More than 12 hours after discovering issues within the cloud service, …

Microsoft's Azure cloud platform suffered a serious outage on Tuesday, leaving many customers unable to access core parts of the service for more than 12 hours.

Data Center Knowledge and other publications cited a Microsoft statement that the meltdown was caused by a "cert issue triggered on 2/29/2012." This prompted speculation that a bug related to today's February 29 leap-year date interfered with Azure systems processing digital certificates. A statement sent Wednesday morning by Microsoft's outside public relations firm said the outage had been resolved for most customers, but made no reference to the cert issue. It read:

On February 28th, 2012 at 5:45 PM PST Microsoft became aware of an issue impacting Windows Azure service management in a number of regions. Windows Azure engineering teams developed, validated and deployed a fix that resolved the issue for the majority of our customers. Some customers in 3 sub regions - North Central US, South Central US and North Europe - remain affected. Engineering teams are actively working to resolve the issue as soon as possible We will update the Service Dashboard, at http://www.windowsazure.com/en-us/support/service-dashboard/, hourly until this incident is resolved.

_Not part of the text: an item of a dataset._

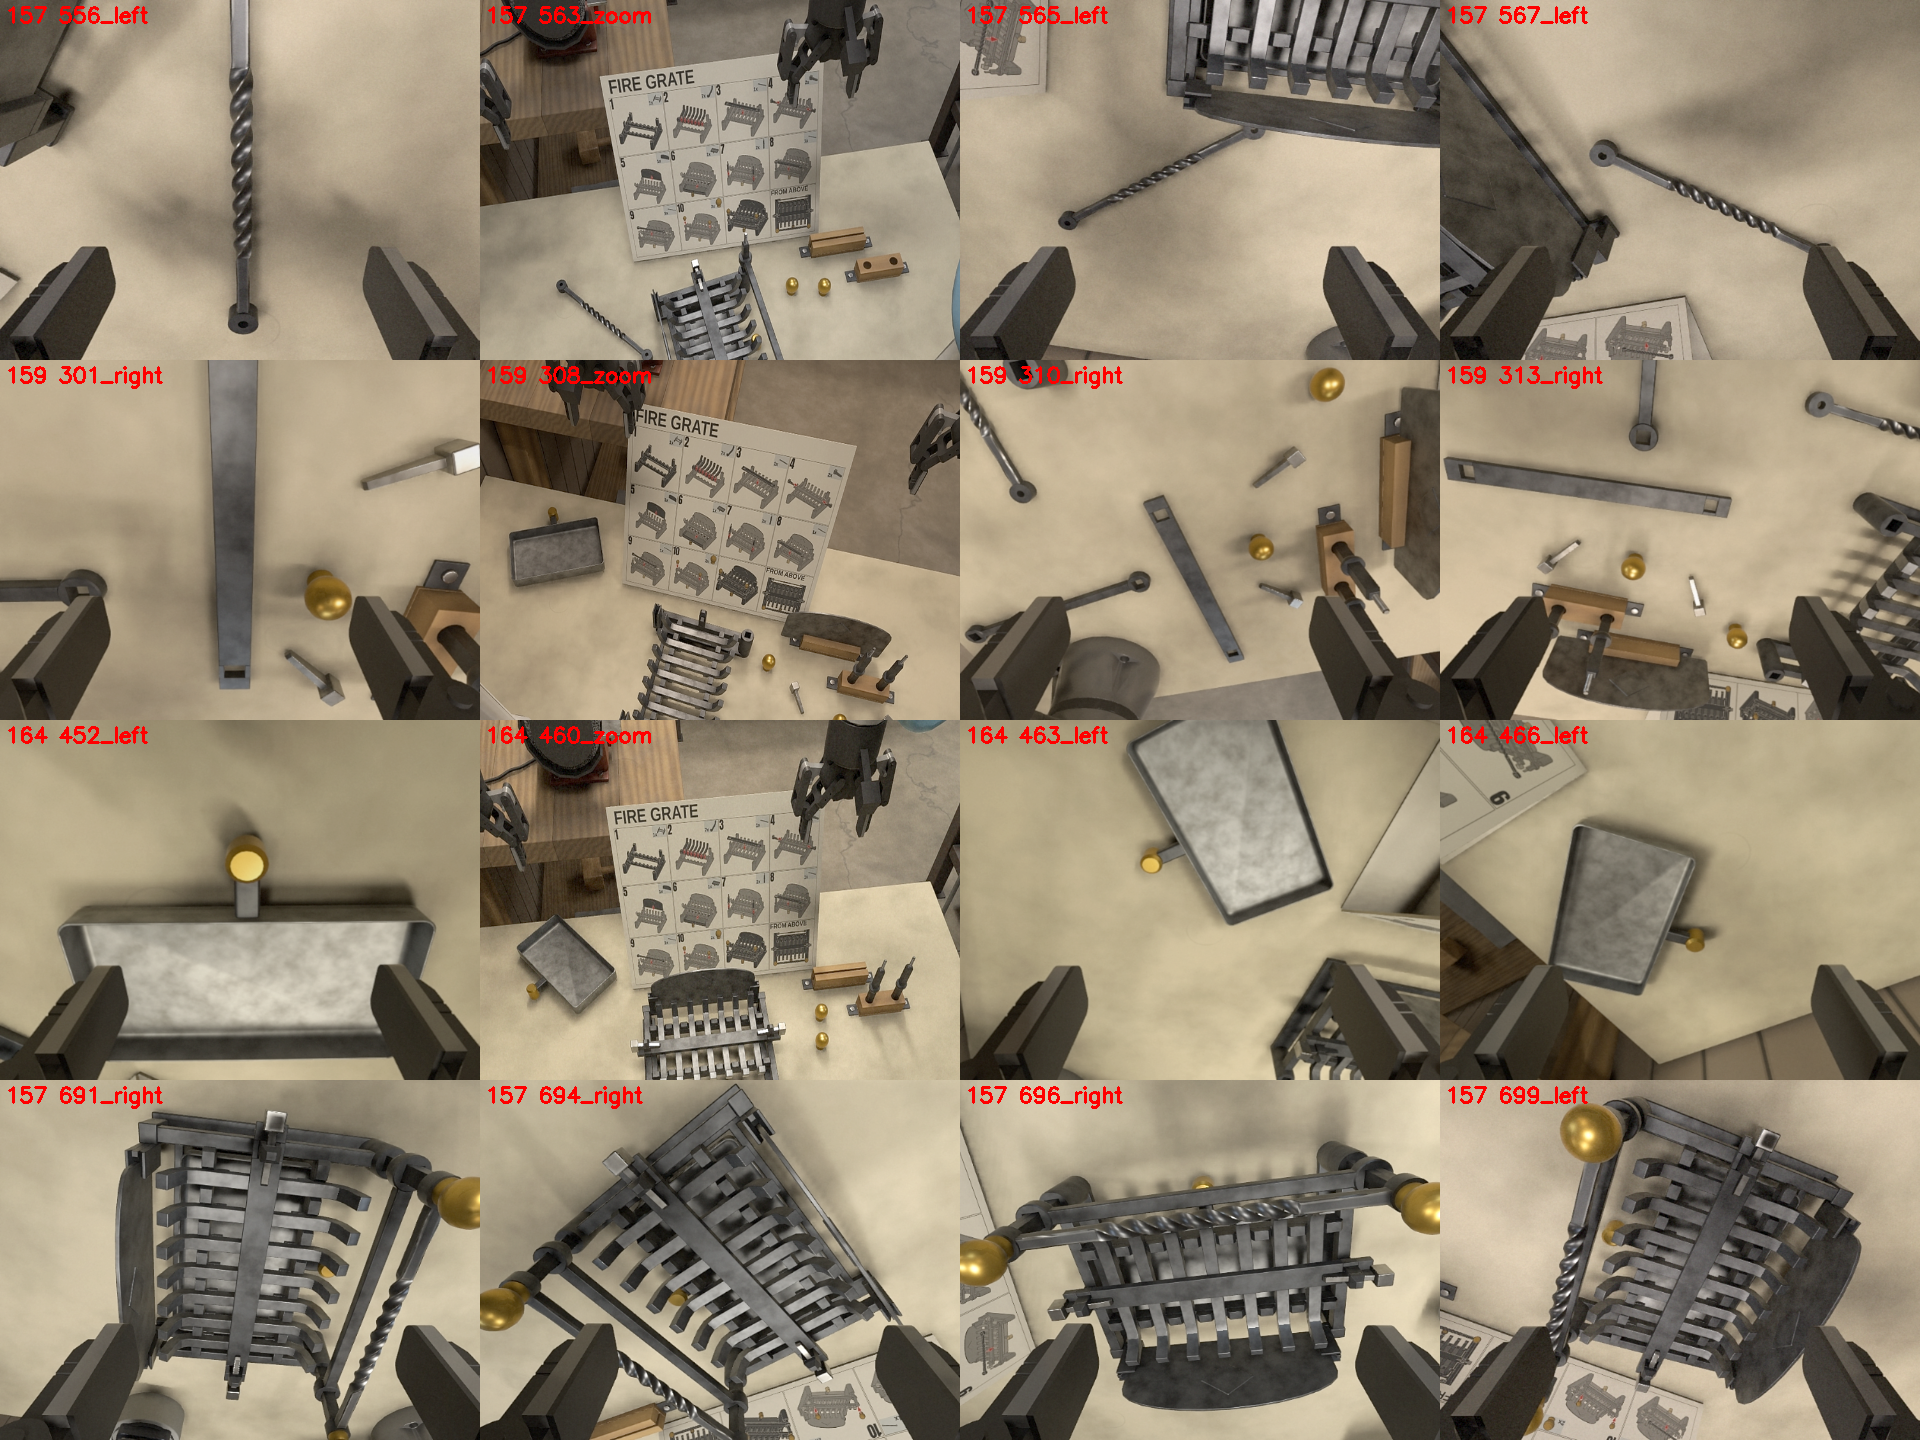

At time of writing, the above-mentioned dashboard showed Azure Service Management remained down worldwide, as did Access Control 2.0 in the South Central US and Northern Europe. SQL Azure Management Portals in at least six regions were also unavailable.

The problems caused the UK government to take CloudStore offline for at least three hours, according to The Guardian. The online procurement service opened earlier this month and it allows public-sector users to buy from a catalog of 1,700 cloud services provided by 255 vendors.

The outages have left many other customers unable to manage applications hosted by Microsoft's cloud-based service, a competitor of Amazon Web services. Amazon cloud platforms haven't been immune to headache-causing glitches either. In April, Amazon Web Services suffered a prolonged blackout that caused customers including Reddit, Foursquare, and Quora to go down.